Remember several years back when the awesome historical ladies sub genre really came into it’s own. Usually a trade paperback volume of profiles across history, rebels, princesses/royals, feminists and criminals? Some excellent and some so poorly researched it made my historian heart cringe. Most of the current offerings are focused on a single individual to explore as an icon but you can still find the classical formula.

Enter Tori Telfer. Lady Killers: Deadly Women Throughout History was a terrific book to stumble across in the stacks of the Very Posh City Main Library AND in my local Working Class City of Hard Hitting. Women who I knew a great deal about, women I had heard about in passing and women who were brand new to me written in a clear, sharp voice that you want to sit down with and just discuss cases until your fancy tea went cold? Yes please!

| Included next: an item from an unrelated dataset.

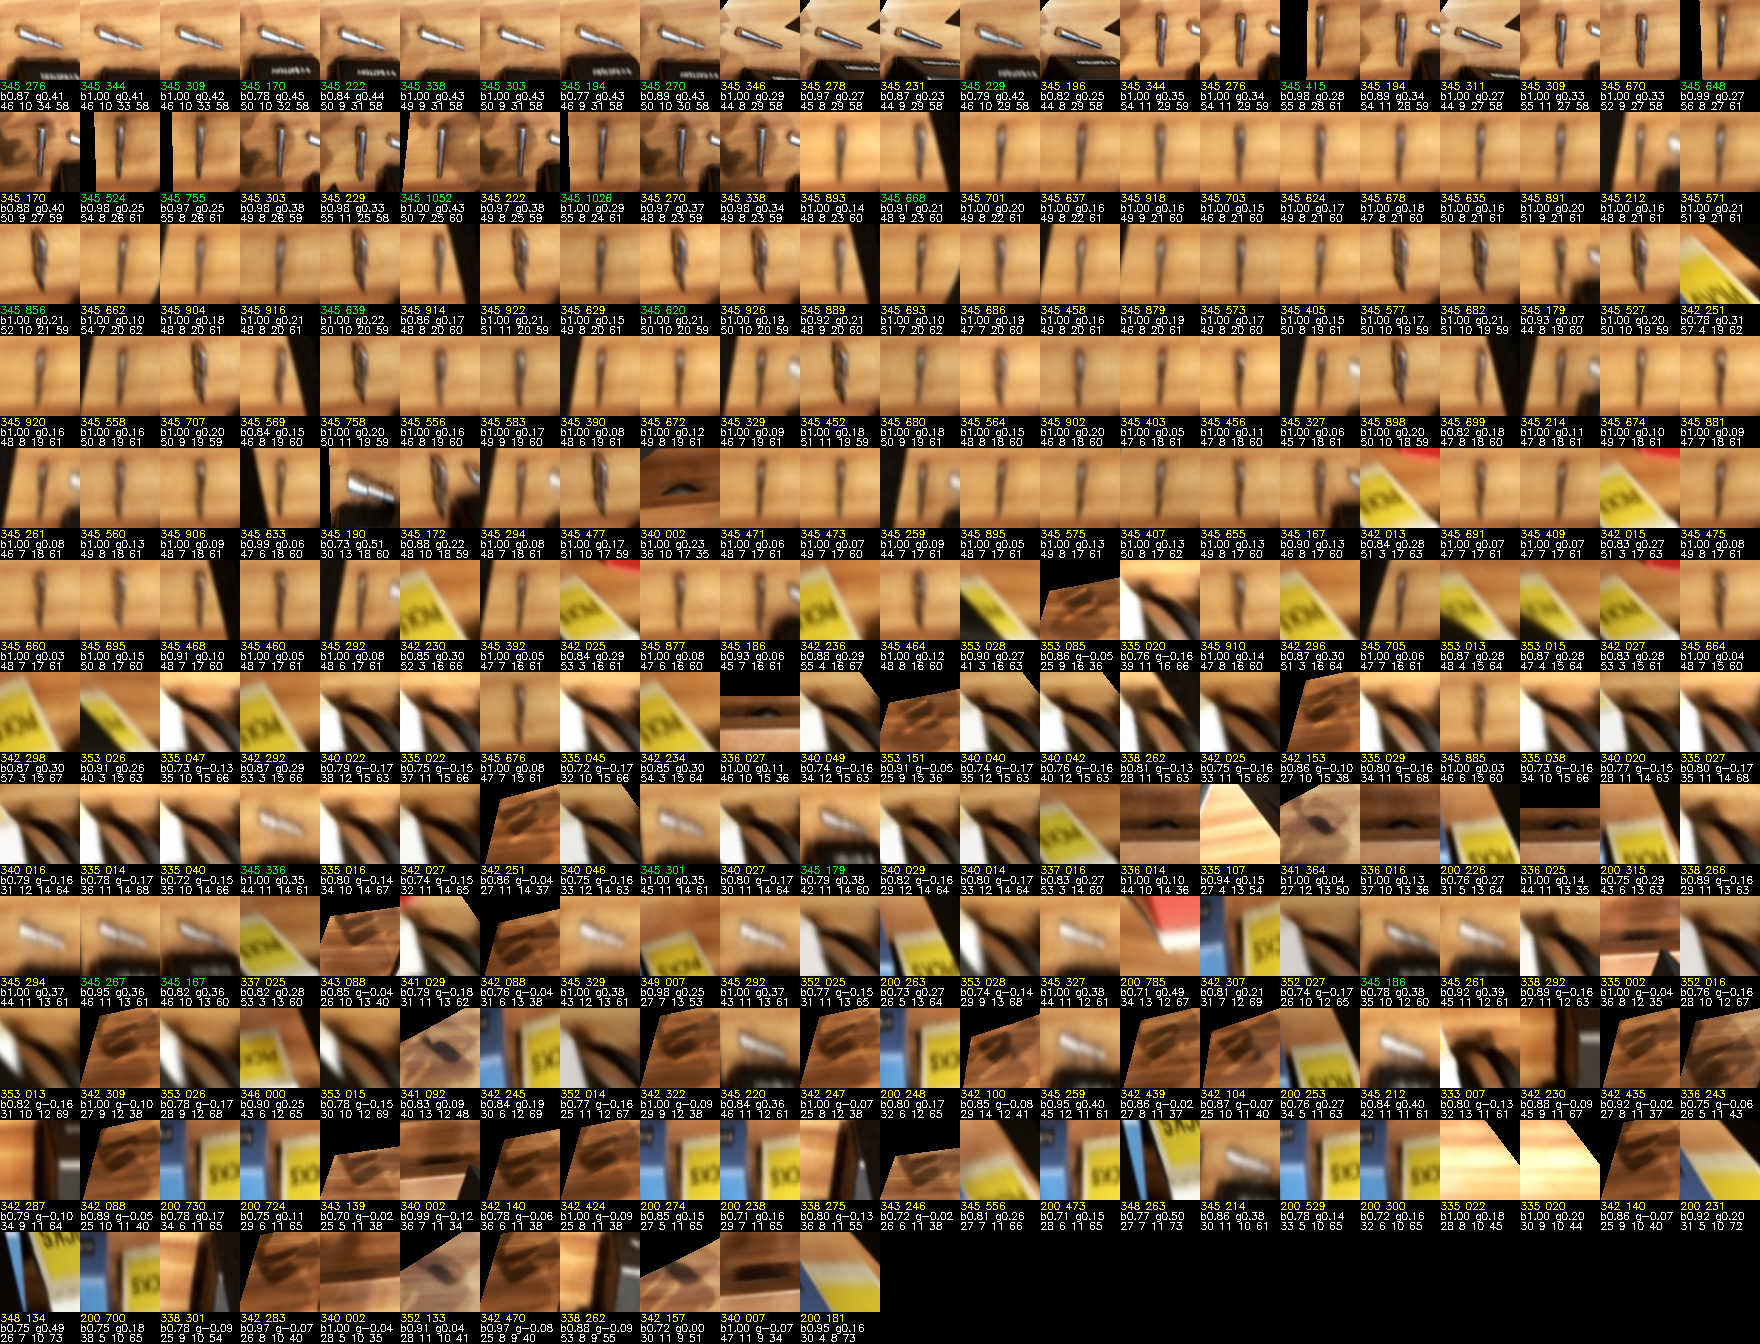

Of course when I was at Very Posh City Main Library and found Tori Telfer’s Confident Women: Swindlers, Grifters, and Shapeshifters of the Feminine Persuasion it was a no brainer I was checking it out. The only issue was devour it as soon as I got home or save it for my doctor’s appointments because as compelling as each entry is, you can put it down long enough to do the medical stuff. I really appreciate that in a book, I truly do. And you can focus on the whiskey tango, how did people fall for this and oh good golly Miss Molly I want to shake Scammer X until her teeth rattle bits when you need to distract yourself from the poking and prodding bits.

Hopefully I don’t have to keep going back to see Doctor Awesome every few days. And really hoping to see another Tori Telfer collection in the next few years.